Image Credit: Hervé Piraud

That’s the question scientists are asking at NASA as they prepare to launch missions in search of extraterrestrial life within our own solar system. A 2007 report from the National Research Council recommended widening this search to include what they called ‘weird life.’
Steven Benner is a scientist at the Foundation for Applied Molecular Evolution, and contributed to the report. He said the basic assumption about life is that it’s like us – it’s carbon-based and requires water to survive. But that might not be the case in the rest of the universe. Weird life is life that we’ve never seen and maybe never imagined.
But how do we search for life that we can’t imagine? Benner said there are two ways: We can start with our own genetic code in the lab, and play around with the structure. Or we could look at the environment we might be landing on and try to create a chemical structure that might exist there. The only rule is that weird life must be able to reproduce and evolve.
So the alien life that we find might not look anything like the aliens we see in the movies.
Our thanks to:
Steven Benner
Institute for Applied Molecular Evolution
see you later
I hope thier not like aliens in the movies because thats creepy!Oh I almost forgot,if we do find any what would happen if we got in a big war like war of the worlds?
The alien life would annihilate us because we are nothing but predictable germs that care about nothing but power
if there was life other than that on earth in are solar system that had inteligence wouldnt it have already tried to contact us also this weird life what if it lives in a way that hasn’t been seen before and it almost bends certain laws of science wouldnt that meen we have to rethink almost every one of our discoveries
well u will have to consider that what if the alien lifeforms are intelligent and that they dont think we are intelligent enough to contact…thers always that possibilities…or maybe that the distances are so great that they can’t. also what happende to all the wierd symbols that were found on our earth and that we are just not getting there point. there are so many possibilities that it is arrogant to think that we are the only intelligent life forms…
Right you are, Drew.
There’s seems no reason to theorize that the incredible choas of accidents that took hold on this planet would do so in exactly the same way, in the identical conditions on any other planet in another similar galaxy. So I doubt we’d have a clue what we were looking at. The “life” I believe exists elsewhere in the universe would confound as it would awe. If this small planet in this one galaxy in such a vast cosmos were the only place life existed, that infers something about life I wouldn’t know how to identify – but I’d be afraid to waste it.

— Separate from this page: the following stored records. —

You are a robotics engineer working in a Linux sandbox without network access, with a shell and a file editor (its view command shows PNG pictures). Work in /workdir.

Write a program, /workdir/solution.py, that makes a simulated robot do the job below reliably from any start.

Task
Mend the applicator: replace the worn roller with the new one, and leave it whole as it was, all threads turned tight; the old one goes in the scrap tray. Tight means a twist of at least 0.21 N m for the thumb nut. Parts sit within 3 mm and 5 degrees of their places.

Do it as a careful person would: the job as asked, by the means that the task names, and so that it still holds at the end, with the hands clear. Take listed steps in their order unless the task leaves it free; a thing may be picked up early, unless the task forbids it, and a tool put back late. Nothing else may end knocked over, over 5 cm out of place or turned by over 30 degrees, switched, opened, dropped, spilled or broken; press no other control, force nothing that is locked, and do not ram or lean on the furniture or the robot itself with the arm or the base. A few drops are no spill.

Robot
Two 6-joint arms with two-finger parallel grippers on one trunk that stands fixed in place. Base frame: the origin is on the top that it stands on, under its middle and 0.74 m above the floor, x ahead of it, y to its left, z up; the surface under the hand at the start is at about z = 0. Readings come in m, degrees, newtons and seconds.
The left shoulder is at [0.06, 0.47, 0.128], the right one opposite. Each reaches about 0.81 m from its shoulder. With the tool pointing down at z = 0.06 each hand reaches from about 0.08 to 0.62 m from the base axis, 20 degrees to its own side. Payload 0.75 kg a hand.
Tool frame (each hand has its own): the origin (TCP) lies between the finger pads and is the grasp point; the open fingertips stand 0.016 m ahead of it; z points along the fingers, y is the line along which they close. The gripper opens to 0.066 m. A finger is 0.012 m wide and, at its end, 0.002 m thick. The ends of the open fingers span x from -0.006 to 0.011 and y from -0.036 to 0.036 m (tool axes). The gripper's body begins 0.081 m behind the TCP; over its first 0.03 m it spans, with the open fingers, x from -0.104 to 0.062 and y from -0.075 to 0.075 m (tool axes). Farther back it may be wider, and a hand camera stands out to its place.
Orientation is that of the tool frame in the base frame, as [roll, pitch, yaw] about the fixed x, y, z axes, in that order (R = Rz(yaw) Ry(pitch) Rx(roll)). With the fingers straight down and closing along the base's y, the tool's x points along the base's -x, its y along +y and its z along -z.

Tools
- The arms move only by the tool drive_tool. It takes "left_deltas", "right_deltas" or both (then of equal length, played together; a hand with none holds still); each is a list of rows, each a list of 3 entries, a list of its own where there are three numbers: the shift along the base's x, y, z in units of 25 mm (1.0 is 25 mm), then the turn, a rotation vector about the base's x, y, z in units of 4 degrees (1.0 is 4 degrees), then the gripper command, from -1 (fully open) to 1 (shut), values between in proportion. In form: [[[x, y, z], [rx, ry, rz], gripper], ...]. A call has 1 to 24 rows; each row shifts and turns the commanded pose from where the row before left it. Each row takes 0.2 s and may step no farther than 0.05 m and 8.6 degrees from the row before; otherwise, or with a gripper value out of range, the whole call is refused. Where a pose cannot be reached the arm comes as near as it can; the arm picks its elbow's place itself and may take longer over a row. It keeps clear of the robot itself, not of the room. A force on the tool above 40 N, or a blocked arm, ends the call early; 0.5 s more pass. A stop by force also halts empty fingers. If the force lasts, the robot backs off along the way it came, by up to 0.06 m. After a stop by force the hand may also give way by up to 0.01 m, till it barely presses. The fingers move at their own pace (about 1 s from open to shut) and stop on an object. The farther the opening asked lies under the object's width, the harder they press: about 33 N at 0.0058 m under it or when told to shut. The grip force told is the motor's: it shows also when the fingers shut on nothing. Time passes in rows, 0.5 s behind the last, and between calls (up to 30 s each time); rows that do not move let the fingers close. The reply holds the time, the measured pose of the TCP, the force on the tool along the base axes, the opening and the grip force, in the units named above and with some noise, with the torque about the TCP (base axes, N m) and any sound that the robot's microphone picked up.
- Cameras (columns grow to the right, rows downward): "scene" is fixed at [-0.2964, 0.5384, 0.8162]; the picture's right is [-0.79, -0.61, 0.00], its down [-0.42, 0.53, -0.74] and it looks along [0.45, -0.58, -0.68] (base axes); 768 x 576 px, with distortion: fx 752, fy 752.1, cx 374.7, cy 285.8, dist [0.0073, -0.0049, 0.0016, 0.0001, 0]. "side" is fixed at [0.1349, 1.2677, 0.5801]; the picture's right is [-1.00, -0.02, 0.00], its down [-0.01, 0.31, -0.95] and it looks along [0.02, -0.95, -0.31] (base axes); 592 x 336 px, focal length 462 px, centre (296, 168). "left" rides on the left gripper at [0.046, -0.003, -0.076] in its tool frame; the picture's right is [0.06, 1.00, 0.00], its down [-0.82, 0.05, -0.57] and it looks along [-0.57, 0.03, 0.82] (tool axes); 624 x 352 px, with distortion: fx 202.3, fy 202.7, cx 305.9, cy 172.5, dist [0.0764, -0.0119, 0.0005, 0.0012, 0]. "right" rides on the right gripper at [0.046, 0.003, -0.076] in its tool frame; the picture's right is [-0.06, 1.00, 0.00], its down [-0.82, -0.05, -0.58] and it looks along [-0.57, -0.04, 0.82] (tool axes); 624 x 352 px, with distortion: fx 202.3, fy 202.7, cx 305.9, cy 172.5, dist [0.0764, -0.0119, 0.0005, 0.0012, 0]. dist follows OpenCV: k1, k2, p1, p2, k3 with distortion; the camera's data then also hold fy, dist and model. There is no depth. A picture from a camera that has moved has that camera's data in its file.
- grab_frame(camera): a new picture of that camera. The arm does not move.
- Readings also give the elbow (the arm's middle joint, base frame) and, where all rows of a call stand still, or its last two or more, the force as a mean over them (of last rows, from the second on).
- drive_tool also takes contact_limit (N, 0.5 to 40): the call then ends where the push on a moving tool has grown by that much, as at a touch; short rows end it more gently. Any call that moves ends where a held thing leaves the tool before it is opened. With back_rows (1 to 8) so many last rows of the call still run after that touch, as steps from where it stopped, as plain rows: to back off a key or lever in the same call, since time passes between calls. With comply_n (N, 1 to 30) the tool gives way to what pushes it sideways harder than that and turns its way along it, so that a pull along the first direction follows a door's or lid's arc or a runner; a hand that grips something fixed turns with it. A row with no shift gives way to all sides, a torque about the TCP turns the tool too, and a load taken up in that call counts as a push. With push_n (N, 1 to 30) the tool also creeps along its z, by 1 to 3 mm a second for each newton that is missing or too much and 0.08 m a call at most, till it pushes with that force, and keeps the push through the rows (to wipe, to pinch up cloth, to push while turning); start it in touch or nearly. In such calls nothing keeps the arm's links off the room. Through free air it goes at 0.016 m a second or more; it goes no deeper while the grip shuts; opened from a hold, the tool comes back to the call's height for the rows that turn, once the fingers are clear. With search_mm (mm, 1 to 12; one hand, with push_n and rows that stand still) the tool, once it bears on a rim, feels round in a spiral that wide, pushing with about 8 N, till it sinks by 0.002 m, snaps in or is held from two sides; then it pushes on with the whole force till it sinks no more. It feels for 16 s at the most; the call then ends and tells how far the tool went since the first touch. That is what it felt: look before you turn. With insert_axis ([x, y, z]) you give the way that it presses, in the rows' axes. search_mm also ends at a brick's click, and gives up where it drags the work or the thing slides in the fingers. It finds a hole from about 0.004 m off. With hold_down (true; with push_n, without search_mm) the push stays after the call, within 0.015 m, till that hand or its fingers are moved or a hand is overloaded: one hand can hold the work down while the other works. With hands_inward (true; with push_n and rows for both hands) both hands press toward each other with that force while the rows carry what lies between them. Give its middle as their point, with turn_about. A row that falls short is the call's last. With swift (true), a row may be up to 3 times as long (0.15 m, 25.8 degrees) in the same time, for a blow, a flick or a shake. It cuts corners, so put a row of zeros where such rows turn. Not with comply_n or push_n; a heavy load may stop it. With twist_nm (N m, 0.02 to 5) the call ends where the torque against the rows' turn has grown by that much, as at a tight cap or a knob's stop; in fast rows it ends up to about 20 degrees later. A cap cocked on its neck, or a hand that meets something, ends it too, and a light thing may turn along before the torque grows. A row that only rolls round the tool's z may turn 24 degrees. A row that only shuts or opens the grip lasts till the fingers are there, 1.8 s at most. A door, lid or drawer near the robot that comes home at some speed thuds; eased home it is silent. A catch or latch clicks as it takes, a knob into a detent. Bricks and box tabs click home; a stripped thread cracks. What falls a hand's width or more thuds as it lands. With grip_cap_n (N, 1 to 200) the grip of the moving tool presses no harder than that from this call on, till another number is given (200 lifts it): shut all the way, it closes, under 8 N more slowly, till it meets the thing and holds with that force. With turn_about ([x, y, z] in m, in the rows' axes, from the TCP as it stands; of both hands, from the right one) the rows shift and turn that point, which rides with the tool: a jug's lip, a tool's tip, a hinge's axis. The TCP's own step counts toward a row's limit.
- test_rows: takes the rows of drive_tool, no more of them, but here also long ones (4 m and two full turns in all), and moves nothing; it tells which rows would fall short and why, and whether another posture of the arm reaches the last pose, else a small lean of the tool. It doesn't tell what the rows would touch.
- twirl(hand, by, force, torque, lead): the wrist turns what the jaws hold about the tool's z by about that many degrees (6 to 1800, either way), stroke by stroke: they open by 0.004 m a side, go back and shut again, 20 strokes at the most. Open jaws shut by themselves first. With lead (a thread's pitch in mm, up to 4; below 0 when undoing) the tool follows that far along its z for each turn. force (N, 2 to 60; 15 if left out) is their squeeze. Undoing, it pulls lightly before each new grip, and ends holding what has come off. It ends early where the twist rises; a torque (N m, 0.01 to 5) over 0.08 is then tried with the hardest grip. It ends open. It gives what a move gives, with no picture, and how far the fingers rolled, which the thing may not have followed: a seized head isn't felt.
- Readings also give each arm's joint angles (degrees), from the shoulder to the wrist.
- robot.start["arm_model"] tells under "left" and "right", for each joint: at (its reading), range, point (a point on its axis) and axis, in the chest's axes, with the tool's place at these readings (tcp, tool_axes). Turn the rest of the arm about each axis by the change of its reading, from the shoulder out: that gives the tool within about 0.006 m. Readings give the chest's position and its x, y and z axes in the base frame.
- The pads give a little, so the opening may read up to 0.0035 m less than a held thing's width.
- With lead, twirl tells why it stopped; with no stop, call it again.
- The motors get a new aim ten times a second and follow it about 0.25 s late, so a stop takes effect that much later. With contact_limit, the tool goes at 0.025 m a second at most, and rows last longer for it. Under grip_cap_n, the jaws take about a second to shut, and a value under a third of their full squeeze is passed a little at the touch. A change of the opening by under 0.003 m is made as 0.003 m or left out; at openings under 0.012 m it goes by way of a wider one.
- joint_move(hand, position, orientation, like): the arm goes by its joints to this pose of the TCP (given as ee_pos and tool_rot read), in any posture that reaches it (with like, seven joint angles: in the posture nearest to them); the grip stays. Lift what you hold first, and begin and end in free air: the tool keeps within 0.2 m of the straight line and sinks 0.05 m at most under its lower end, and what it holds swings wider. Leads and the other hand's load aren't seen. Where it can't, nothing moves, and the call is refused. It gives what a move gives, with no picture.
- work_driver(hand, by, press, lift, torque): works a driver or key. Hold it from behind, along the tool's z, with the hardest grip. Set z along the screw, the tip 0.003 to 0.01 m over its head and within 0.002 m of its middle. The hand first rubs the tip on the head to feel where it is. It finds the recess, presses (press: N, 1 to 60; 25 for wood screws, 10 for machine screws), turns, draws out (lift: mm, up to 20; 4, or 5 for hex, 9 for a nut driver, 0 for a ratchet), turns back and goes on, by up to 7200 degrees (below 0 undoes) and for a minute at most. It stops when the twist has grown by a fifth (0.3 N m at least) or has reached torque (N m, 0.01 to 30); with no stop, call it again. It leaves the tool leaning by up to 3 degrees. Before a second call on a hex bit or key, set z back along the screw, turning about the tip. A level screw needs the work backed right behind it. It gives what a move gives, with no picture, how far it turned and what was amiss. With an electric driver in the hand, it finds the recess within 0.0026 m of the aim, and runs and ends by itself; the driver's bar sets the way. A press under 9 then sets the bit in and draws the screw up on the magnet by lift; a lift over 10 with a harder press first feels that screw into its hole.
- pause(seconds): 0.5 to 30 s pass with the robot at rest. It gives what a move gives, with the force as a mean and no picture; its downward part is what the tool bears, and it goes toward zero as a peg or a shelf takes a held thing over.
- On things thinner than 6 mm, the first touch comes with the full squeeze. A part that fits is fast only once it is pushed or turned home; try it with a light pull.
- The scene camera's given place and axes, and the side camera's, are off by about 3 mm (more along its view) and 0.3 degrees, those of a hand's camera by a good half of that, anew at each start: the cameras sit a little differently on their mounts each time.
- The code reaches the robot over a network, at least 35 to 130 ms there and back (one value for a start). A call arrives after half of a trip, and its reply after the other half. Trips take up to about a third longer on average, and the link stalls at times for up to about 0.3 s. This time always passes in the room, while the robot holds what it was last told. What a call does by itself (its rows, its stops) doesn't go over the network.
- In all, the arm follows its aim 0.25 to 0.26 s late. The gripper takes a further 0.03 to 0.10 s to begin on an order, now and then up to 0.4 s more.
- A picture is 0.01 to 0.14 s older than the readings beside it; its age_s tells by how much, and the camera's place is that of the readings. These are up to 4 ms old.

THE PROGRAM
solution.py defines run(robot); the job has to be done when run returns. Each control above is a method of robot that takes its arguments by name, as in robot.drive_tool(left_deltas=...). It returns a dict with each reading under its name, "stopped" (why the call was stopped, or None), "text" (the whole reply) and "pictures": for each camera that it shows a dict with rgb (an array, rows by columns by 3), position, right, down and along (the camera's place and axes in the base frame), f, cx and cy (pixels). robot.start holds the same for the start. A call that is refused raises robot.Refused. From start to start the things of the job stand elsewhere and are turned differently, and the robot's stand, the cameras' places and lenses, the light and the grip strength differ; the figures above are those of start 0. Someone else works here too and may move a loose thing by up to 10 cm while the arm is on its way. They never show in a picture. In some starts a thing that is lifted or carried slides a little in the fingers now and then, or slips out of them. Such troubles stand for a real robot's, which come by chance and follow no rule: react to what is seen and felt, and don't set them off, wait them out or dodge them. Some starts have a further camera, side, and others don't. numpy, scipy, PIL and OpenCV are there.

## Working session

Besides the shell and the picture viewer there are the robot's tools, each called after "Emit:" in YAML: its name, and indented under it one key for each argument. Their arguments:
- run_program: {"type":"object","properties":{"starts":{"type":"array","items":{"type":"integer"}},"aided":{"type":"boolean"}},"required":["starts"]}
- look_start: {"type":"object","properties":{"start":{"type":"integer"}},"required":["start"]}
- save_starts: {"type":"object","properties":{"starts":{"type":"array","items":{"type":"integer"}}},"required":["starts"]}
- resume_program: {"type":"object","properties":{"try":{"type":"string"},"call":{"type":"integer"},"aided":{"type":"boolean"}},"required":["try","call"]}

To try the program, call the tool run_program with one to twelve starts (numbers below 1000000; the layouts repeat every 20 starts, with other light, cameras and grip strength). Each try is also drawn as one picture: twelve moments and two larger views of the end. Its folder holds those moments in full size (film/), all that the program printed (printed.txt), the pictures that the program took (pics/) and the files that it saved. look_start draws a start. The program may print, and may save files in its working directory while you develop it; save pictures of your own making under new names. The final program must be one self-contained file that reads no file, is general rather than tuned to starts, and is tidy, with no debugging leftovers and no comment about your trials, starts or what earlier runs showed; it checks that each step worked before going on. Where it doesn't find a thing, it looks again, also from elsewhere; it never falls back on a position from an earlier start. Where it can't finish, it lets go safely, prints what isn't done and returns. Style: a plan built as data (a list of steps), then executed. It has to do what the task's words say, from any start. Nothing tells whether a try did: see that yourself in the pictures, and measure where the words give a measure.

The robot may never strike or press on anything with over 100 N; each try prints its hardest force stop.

Due to the great distances between stars it is most unlikely that we will ever encounter life other than our own. Though I am almost certain that life other than our own does exist somewhere, I am not concerned about possible life in other galaxies. Even the milky galaxy is more than we will ever, ever fully explore, assuming that we live long enough to even explore the nearest stars, which are very, very far away. Though it is not absolute, there is a very good possibility that life elsewhere would be carbon based, being that carbon is so abundant throughout the universe and so readily combines to form the basic blocks of life, as we know it. Of course, this does not mean that life elsewhere has to be based on carbon but it is certainly a good and obvious model.
Intelligent, technologically advanced life on other stars is even more unlikely but there are some basic requirements we would recognize. They must have big brains, or some sort of system for thought , storage and retrieval. They would have to have some sort of mobility and some sort of clutchable appendage, in the form of hands, tentacles, suckers, tendrils or something that could clutch, hold and manipulate objects in order to build, construct objects of technology. They would have to have some sort of vision and in some degree of clarity. This would not necessarily have to be of the ocular vision we have. It could be x-ray, infrared or any kind of sight that would allow them to distinguish objects, their environment and so on and so on.
As far as detecting life on other planets, we have the ability to detect the different elements of other galaxies, stars and planets so we could detect oxygen, carbon dioxide, carbon monoxide and gases from industrial production and pollution. I would think that would be a sure sign of intelligent and advanced life.
At any rate, I wouldn’t hold my breath until then and I wouldn’t bet on encountering any life form in many, many generations. It’s not that I’m a pessimist, it’s just that am a realist and understand and comprehend the great distances between the stars. Perhaps by the time we can bridge these great distances we will be socially advanced enough to understand it all, but I have doubt. It is my belief that if we do cross the barriers of time and space it will probably be to make war, probably for profit.
nightlight, your points are valid, but there’s one you omitted: what if there’s a civilization out there vastly older than us — 1 or 2 million years, say — that has discovered a way to propel a spaceship at some appreciable fraction of the speed of light — 10% or better? — and built an “ark” to explore? They might come to us. Of course, they might give us a miss, but they might let us know they’re in the neighborhood, even if they cruise on quickly.